FLH Partner Malkin Quoted in FDA News Article on Biosimilars - Upcoming Conferences Featuring Biosimilars
FDA Lawyers Blog is pleased to announce that FLH Partner Brian J. Malkin was quoted in an FDAnews article by David Pittman on June 20 commenting on biosimilars and the increasing innovator biological - generic drug pair-ups that have been occurring. Pittman's article focused on the latest Dr. Reddy's - Merck KGaA ("Merck") partnership that reportedly will focus on oncological, monoclonal antibodies. The plan calls for Dr. Reddy's to conduct early-phase research and development with Merck handling the later-phase clinical trials and scale-up manufacturing. In addition, Merck will commercialize the products in most parts of the world, paying Dr. Reddy's royalties, but in the United States, the companies will commercialize the products together on a profit-sharing arrangement.

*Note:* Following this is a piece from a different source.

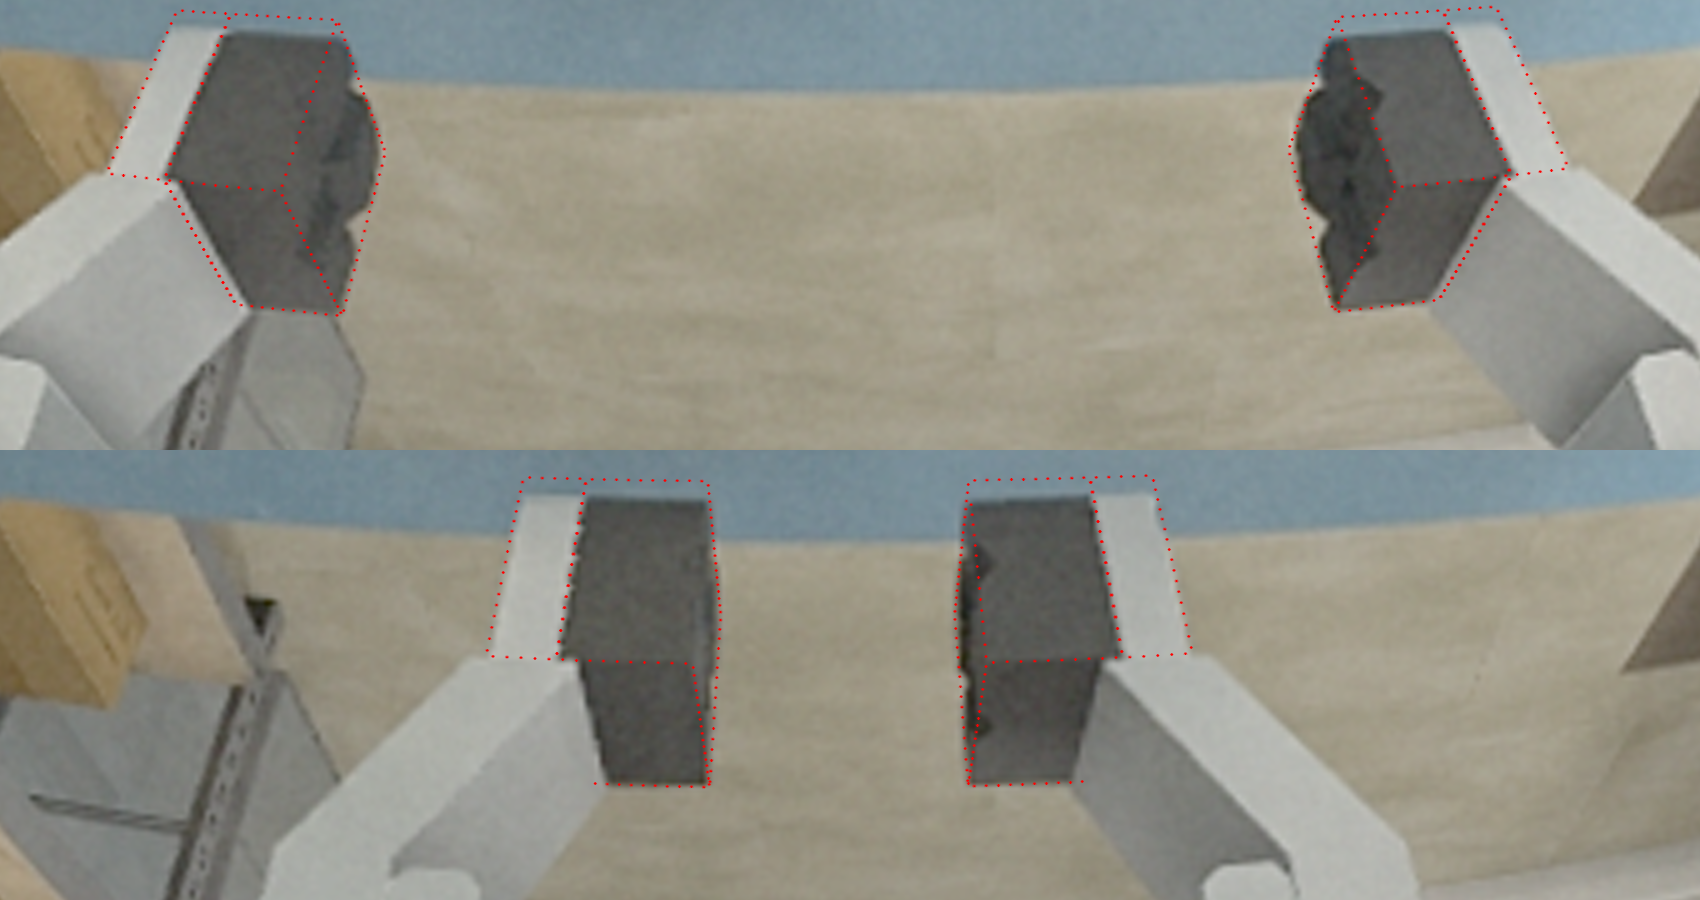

Malkin was quoted as saying that the generic-biosimilar partnerships are becoming increasingly popular because they help split, the cost, risk, and difficulty in developing biosimilar products. He also explained that the partnerships make sense, because innovator companies are good and developing new products and marketing them, while generic companies are good at deformulating innovative products and finding ways to manufacture them at a lower cost. The partnerships further help to mitigate the inherent weaknesses with each party: innovators are not accustomed to many of the analytical techniques that FDA has said that it will require to demonstrate similarity between innovator biologics and the biosimilar counterparts, and generic companies are not accustomed to marketing their products (for the most part) or formulating biological products, which are much more resource intensive.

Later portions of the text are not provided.